Mal works on Roni’s books and the ordinances and can help Roni turn the bar more profitable but it’ll take a few years to make what Victoria wants.
Roni’s crushed but puts on a brave face and starts making them a ‘you tried’ drink and she sets it in front of Mal and is ready to give in and Mal takes the drink and grins.
“Of course, if you had an investor.”
“What?”
Mal takes out her checkbook and writes a check (on some “save the elephants” ridiculously cute check). “Here.”
“I cant.”
“Of you can, I can’t let you lose your lair.”
“It’s not a lair.”
“No, it’s a very nice bar and I’m glad you kept it all this time.”
Roni takes the check, drinks and pours them another set of shots. “How’s Lily?”
“Would you believe she’s still with me?”
“She must be the oldest little cat.”
“She’d remember you.”
“I doubt it.”
“I don’t.”
And they get far too close to each other, but don’t kiss. Henry catches them hugging goodbye and Roni explains the whole thing in a haze, puring herself another drink.
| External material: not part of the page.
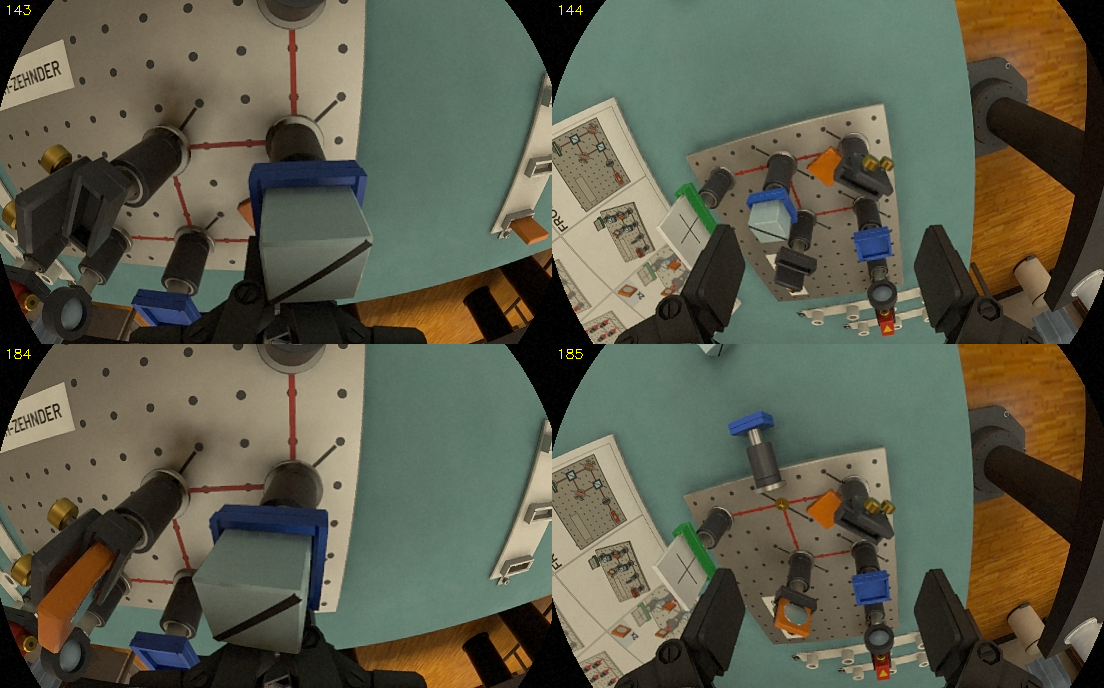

It’s plenty of money, enough to set Victoria back and keep fighting and--
Lily’s still alive. She’s like a twenty-year old cat, which is ridiculous. She’s just a cat.
“But you never had a cat on your own, did you.”
“Never wanted one.”
And they look at each other far too long and it just hurts us that they don’t know they’re related because they just ache for that family connection.
“Maybe you did want something, and you were just afraid.”
“It was a different time, Henry.”
“Of course, I get it.” He lifts his drink. “But you’re here again now.”
Later he’s talking to Ella and mentions that Roni might just have a crush on her ex.
“What kind of ex?”
“The kind you never really get over.”
“I knew there had to be something in her past, she’s too much of a romantic.”
Back in the EF2, Mal and Regina fall wistfully for each other again, but neither of them mentions anything. It’s just nice being togther, talking, having someone who understands everything. They gear up for a fight and it’s just like the old days.
Except they’re on the same side. With their children.
“Grandchildren even,” Mal teases Regina.
“She’s beautiful.”
“I know.”
The fight happens offscreen because we have no budget for cgi dragon battles, and its weirdly offscreen in Hyperion Heights too.
Victoria fumes and threatens Roni. Roni has the last laugh because she’s safe for the moment.
Mal asks her to host a fundraiser for whales or something and Roni teases her that she could just write the check.
Mal laughs, because she will, she donates everything she can get out of the evil capitalist stock market to all the right charities, even has several of her own, but sometimes it’s the idea that has to spread. People need to believe they can do good.
Roni smiles kind of wistfully at her, because that sounds so familiar but she can’t place it.
Back in the EF2, the fight’s over, Mal did the ridiculously dangerous thing they needed her to do, and she flies back as a dragon and shifts back, eyes shining, almost laughing, drunk on battle, but she’s injured and spent and sways a little and Regina catches her.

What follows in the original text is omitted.